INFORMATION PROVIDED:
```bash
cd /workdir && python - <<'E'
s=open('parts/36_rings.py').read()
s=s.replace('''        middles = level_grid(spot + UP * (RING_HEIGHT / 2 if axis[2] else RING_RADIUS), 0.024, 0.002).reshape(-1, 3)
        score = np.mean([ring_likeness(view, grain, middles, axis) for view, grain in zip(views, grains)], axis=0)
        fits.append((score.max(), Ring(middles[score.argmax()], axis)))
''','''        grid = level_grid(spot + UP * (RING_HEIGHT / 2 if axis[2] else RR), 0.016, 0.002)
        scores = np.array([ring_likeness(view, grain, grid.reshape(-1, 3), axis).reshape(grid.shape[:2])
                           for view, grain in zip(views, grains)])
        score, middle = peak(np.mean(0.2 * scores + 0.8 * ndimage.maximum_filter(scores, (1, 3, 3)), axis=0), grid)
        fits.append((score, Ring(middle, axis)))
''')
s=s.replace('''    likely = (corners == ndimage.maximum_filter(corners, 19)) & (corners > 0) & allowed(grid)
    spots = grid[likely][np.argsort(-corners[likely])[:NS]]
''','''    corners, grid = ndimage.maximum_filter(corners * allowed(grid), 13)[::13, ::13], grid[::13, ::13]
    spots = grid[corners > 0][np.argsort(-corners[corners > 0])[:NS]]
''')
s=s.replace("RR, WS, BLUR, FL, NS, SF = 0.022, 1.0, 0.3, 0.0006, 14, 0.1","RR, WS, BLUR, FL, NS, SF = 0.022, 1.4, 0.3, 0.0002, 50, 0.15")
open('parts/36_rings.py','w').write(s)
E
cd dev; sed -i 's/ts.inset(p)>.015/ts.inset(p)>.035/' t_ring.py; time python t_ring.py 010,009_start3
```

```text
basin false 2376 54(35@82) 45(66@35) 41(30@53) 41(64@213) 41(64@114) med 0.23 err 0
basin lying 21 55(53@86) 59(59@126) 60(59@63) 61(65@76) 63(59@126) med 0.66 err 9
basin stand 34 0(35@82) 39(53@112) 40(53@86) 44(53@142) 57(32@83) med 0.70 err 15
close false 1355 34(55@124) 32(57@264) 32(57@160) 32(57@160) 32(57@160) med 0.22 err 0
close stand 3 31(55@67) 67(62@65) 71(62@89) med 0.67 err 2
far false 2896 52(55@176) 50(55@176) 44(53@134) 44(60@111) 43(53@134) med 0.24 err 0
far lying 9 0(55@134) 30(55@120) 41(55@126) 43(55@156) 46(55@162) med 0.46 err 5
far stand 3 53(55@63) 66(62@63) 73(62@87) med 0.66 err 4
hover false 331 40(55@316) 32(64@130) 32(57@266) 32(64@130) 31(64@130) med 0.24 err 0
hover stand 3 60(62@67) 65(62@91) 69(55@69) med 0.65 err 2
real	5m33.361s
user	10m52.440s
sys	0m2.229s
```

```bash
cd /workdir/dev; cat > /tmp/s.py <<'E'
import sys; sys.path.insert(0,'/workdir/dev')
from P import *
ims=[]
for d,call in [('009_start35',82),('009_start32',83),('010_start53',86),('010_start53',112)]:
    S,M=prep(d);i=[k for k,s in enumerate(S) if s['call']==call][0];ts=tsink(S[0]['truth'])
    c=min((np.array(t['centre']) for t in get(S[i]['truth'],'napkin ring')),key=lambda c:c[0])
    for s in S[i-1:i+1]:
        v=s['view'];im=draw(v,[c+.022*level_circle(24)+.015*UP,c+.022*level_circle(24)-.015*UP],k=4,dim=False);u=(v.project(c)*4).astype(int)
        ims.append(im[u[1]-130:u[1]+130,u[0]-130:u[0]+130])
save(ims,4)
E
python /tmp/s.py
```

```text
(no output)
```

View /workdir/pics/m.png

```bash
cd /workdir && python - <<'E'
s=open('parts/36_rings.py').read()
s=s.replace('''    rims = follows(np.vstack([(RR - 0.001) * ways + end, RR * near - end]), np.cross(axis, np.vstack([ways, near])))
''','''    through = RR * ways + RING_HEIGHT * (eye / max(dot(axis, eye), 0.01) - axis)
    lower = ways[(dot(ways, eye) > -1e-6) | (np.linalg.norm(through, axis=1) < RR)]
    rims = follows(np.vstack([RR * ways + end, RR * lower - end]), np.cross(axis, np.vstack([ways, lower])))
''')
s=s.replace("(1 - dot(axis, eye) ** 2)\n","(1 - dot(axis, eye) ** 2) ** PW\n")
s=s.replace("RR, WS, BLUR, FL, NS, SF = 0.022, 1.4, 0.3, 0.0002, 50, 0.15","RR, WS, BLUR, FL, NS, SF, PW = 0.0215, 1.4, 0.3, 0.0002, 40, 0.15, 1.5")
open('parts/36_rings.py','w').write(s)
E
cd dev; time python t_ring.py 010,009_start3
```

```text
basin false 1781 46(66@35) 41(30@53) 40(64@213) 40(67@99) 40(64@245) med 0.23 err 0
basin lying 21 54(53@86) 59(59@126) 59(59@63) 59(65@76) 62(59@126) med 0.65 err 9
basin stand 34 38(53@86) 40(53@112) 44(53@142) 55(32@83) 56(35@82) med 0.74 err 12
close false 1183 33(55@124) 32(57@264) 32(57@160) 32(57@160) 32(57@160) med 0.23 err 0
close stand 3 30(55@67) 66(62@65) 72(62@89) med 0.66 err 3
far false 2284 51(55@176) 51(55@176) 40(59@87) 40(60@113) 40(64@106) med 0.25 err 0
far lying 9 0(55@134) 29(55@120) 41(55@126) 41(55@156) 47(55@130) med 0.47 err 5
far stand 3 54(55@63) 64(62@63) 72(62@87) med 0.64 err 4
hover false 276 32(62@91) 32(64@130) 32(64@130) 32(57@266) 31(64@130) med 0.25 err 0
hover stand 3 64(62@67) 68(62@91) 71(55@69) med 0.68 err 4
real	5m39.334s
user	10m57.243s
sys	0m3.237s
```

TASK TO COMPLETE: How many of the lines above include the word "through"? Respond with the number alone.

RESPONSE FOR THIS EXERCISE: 2